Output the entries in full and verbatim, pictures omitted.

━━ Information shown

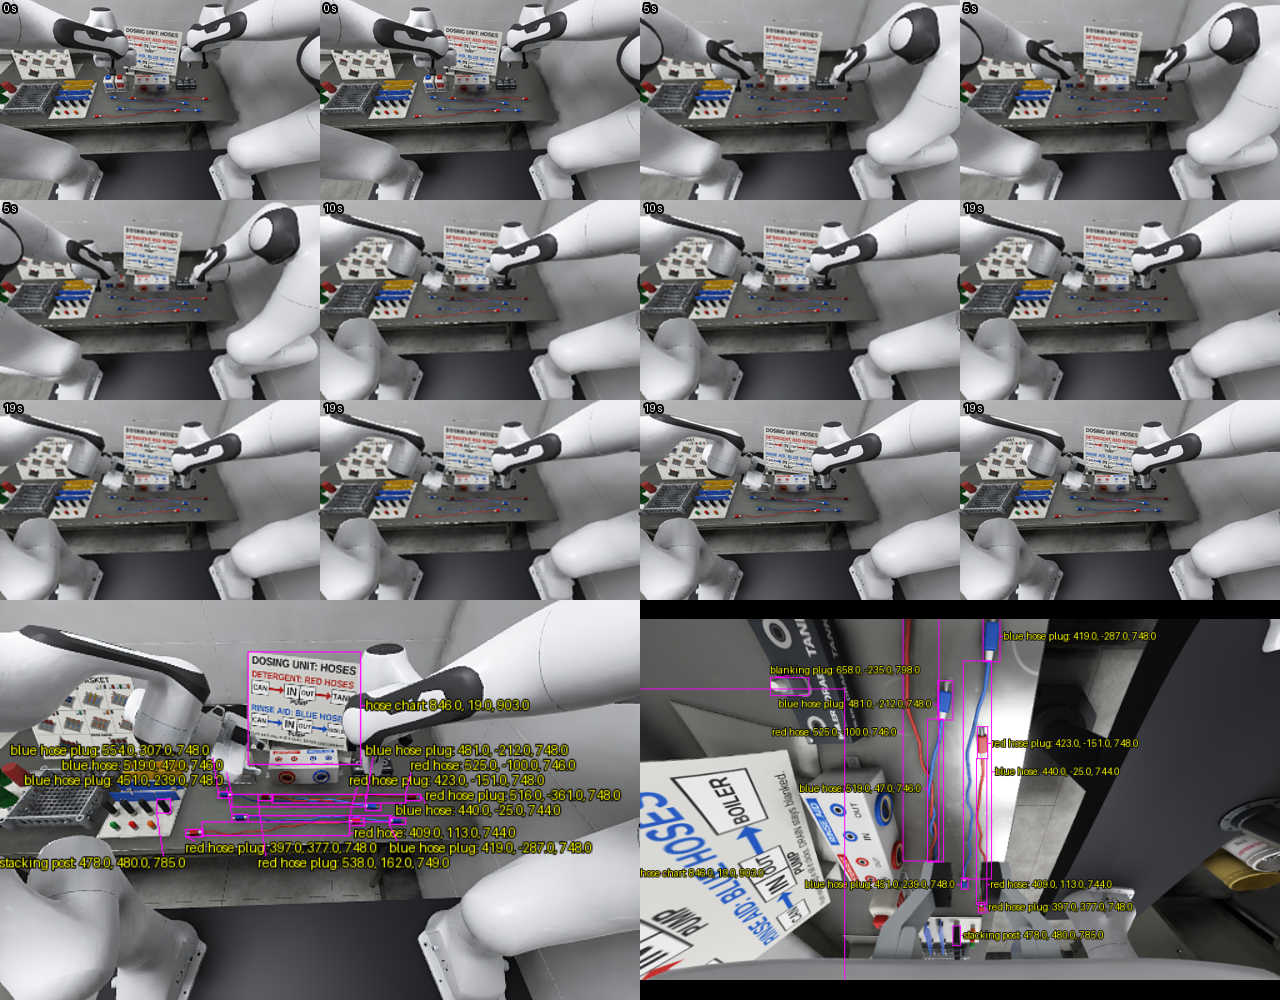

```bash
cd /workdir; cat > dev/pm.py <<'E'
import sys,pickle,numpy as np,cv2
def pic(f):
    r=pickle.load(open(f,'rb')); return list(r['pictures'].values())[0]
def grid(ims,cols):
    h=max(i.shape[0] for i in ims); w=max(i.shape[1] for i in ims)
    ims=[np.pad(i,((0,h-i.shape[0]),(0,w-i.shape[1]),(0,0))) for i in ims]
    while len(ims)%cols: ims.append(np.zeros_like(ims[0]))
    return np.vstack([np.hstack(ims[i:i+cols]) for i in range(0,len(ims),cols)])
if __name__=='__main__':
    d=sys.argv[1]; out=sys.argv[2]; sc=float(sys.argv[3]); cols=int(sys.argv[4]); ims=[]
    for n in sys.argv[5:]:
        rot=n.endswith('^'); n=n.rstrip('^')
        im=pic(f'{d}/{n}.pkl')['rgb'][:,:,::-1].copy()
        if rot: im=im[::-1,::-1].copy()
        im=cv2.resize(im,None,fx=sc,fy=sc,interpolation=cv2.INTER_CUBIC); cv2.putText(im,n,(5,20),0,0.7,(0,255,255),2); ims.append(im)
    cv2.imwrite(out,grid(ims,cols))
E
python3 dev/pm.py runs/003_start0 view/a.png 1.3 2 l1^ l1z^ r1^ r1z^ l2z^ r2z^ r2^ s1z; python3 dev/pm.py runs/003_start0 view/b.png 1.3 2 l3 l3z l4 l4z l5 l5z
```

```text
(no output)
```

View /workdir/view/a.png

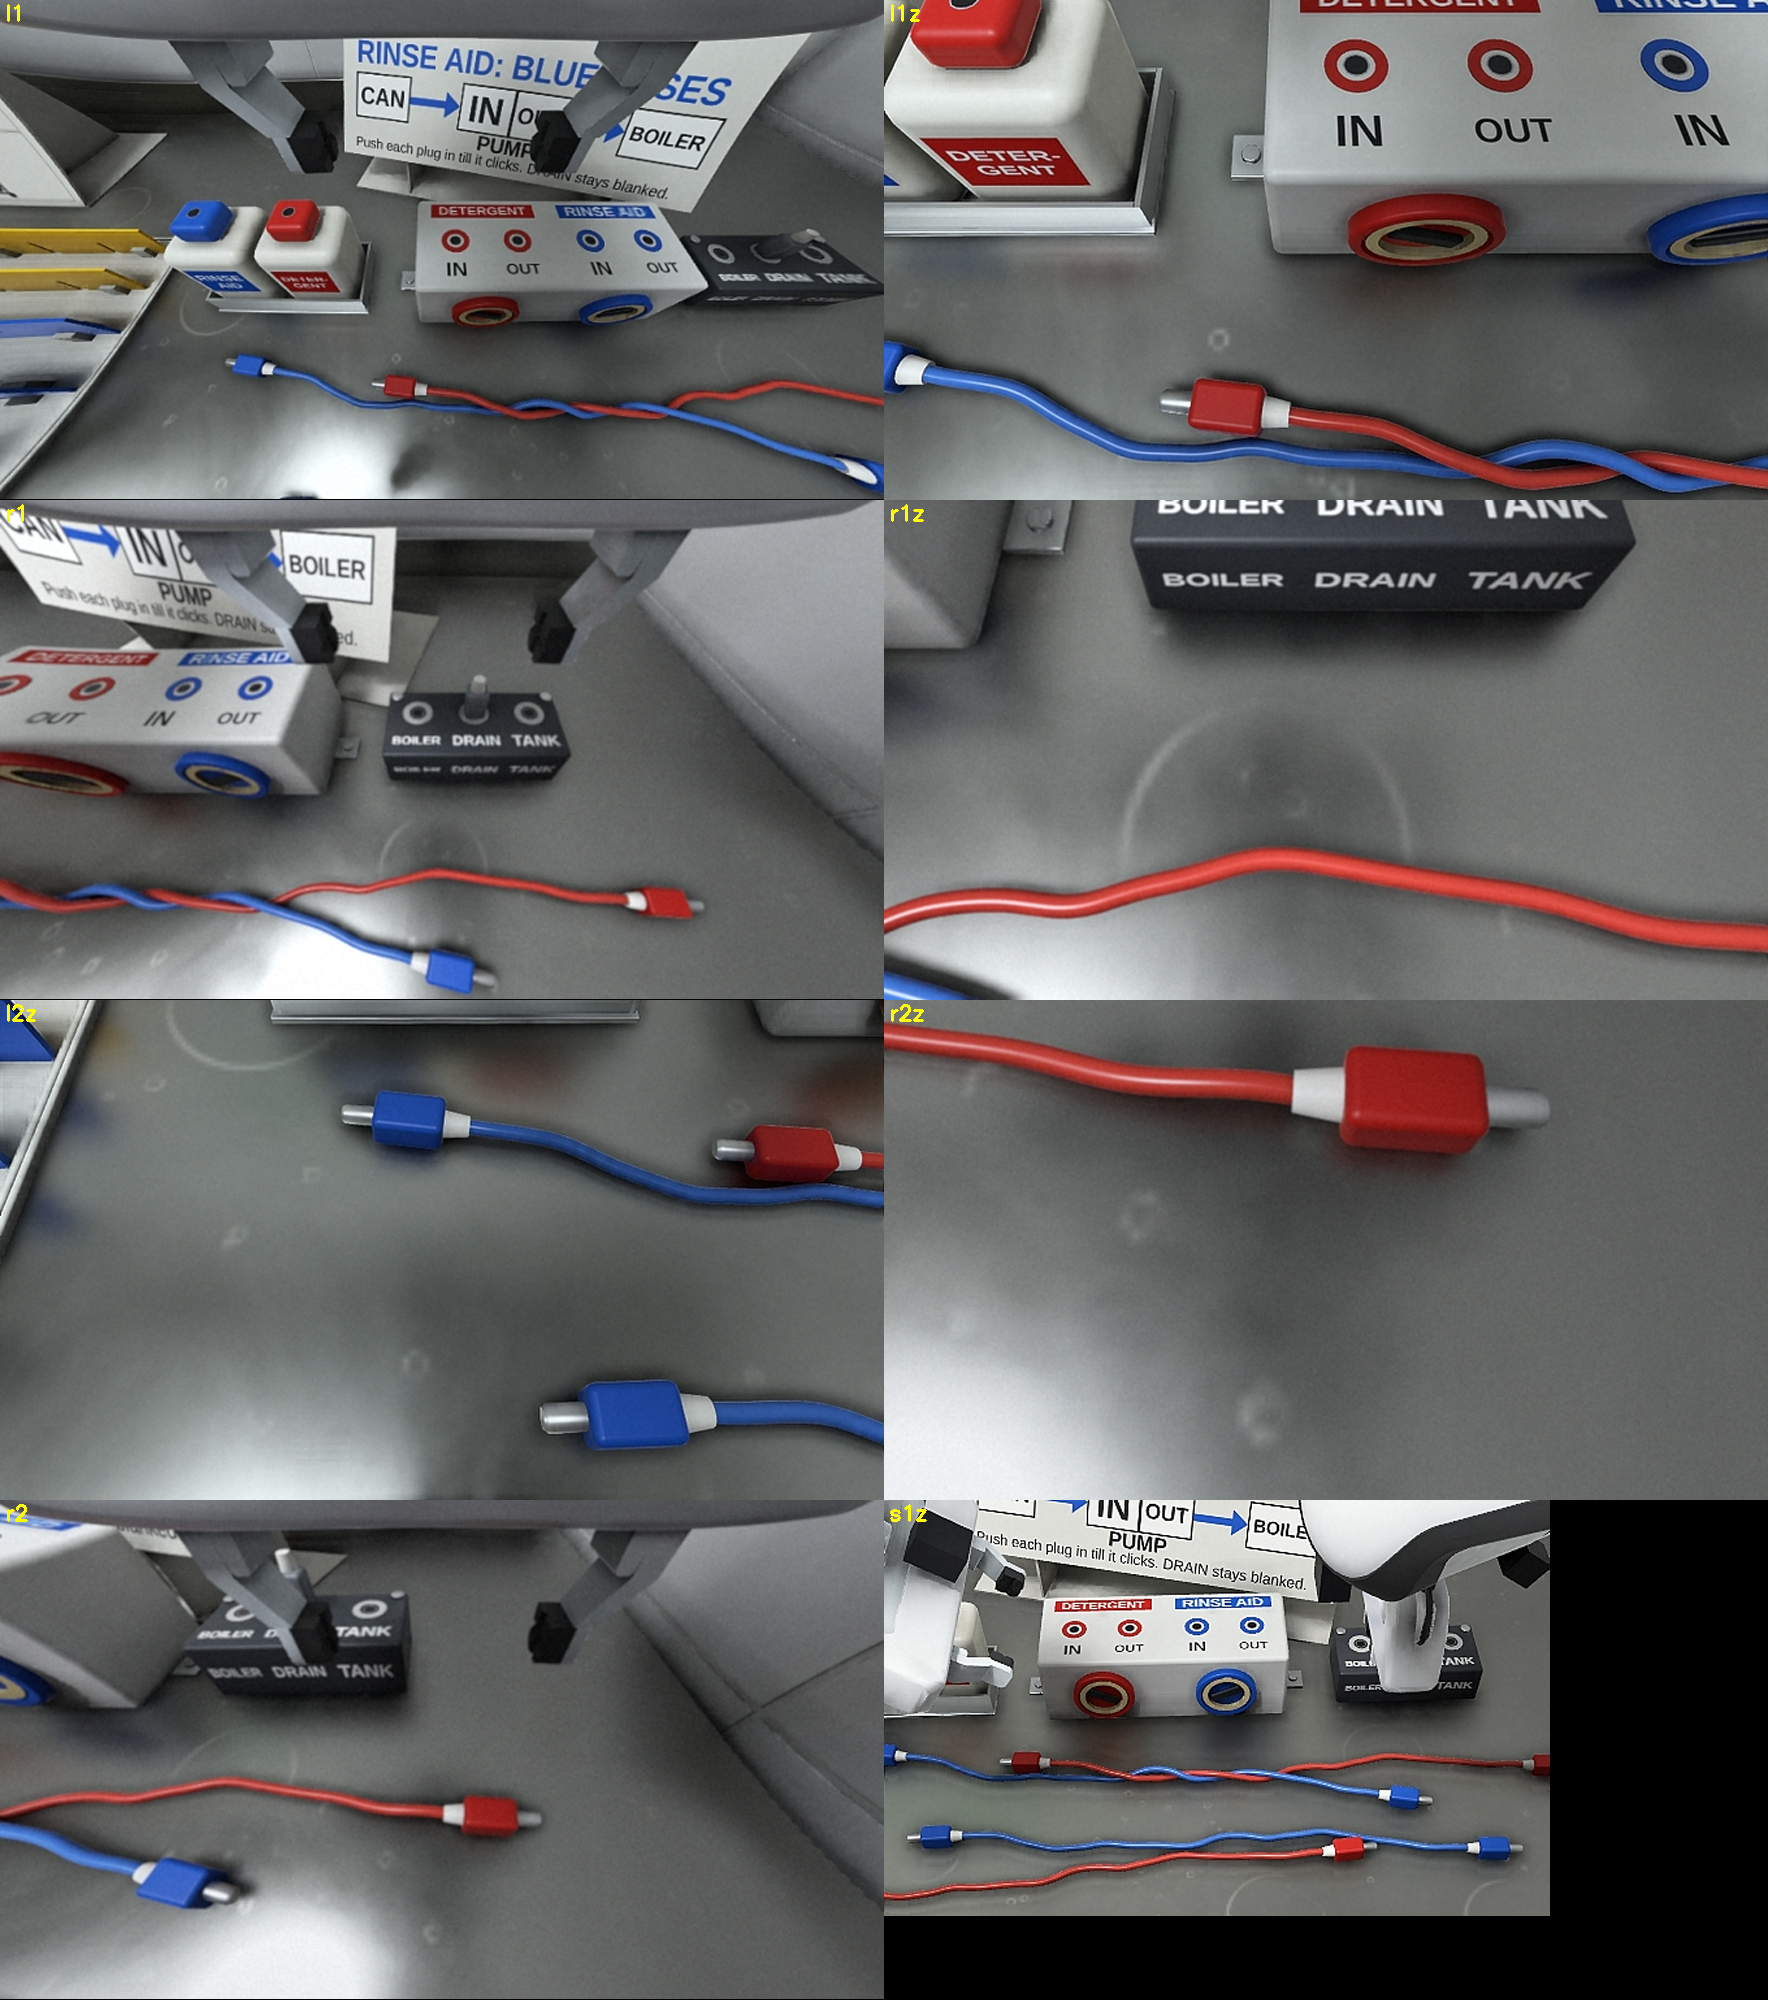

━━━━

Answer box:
```bash
cd /workdir; cat > dev/pm.py <<'E'
import sys,pickle,numpy as np,cv2
def pic(f):
    r=pickle.load(open(f,'rb')); return list(r['pictures'].values())[0]
def grid(ims,cols):
    h=max(i.shape[0] for i in ims); w=max(i.shape[1] for i in ims)
    ims=[np.pad(i,((0,h-i.shape[0]),(0,w-i.shape[1]),(0,0))) for i in ims]
    while len(ims)%cols: ims.append(np.zeros_like(ims[0]))
    return np.vstack([np.hstack(ims[i:i+cols]) for i in range(0,len(ims),cols)])
if __name__=='__main__':
    d=sys.argv[1]; out=sys.argv[2]; sc=float(sys.argv[3]); cols=int(sys.argv[4]); ims=[]
    for n in sys.argv[5:]:
        rot=n.endswith('^'); n=n.rstrip('^')
        im=pic(f'{d}/{n}.pkl')['rgb'][:,:,::-1].copy()
        if rot: im=im[::-1,::-1].copy()
        im=cv2.resize(im,None,fx=sc,fy=sc,interpolation=cv2.INTER_CUBIC); cv2.putText(im,n,(5,20),0,0.7,(0,255,255),2); ims.append(im)
    cv2.imwrite(out,grid(ims,cols))
E
python3 dev/pm.py runs/003_start0 view/a.png 1.3 2 l1^ l1z^ r1^ r1z^ l2z^ r2z^ r2^ s1z; python3 dev/pm.py runs/003_start0 view/b.png 1.3 2 l3 l3z l4 l4z l5 l5z
```

```text
(no output)
```

View /workdir/view/a.png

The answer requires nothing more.